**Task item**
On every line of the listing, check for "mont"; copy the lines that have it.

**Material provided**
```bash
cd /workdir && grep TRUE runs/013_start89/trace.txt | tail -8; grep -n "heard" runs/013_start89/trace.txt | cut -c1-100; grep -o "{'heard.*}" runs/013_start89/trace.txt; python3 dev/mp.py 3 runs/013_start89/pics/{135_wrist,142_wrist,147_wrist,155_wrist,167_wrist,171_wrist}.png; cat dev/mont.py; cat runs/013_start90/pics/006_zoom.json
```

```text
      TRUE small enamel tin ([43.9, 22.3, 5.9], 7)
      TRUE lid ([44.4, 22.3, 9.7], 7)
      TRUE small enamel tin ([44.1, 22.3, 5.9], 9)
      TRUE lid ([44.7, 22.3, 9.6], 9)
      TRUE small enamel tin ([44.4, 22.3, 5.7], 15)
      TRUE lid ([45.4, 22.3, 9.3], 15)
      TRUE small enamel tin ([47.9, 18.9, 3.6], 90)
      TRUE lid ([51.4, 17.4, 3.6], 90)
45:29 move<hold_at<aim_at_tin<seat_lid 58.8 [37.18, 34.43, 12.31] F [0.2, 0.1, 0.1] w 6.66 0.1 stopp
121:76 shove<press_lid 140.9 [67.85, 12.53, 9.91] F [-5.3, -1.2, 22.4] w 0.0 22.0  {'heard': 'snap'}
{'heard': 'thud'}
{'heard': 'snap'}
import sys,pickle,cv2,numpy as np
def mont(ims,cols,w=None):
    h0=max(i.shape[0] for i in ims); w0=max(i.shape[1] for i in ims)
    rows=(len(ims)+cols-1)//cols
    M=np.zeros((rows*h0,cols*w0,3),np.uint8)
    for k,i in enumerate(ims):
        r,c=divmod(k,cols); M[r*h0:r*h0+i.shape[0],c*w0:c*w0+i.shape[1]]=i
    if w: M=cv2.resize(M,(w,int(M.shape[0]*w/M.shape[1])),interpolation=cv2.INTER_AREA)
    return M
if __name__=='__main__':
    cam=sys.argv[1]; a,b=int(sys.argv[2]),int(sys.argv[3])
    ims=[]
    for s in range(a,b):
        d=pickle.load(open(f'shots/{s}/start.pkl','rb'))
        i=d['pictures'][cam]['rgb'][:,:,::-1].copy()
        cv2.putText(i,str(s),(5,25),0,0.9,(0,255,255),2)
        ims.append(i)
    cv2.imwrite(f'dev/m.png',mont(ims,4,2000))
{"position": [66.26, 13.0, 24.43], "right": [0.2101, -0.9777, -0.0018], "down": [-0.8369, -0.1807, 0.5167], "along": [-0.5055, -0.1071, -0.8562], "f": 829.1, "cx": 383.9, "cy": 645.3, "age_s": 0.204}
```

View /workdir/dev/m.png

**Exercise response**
cd /workdir && grep TRUE runs/013_start89/trace.txt | tail -8; grep -n "heard" runs/013_start89/trace.txt | cut -c1-100; grep -o "{'heard.*}" runs/013_start89/trace.txt; python3 dev/mp.py 3 runs/013_start89/pics/{135_wrist,142_wrist,147_wrist,155_wrist,167_wrist,171_wrist}.png; cat dev/mont.py; cat runs/013_start90/pics/006_zoom.json
def mont(ims,cols,w=None):
    cv2.imwrite(f'dev/m.png',mont(ims,4,2000))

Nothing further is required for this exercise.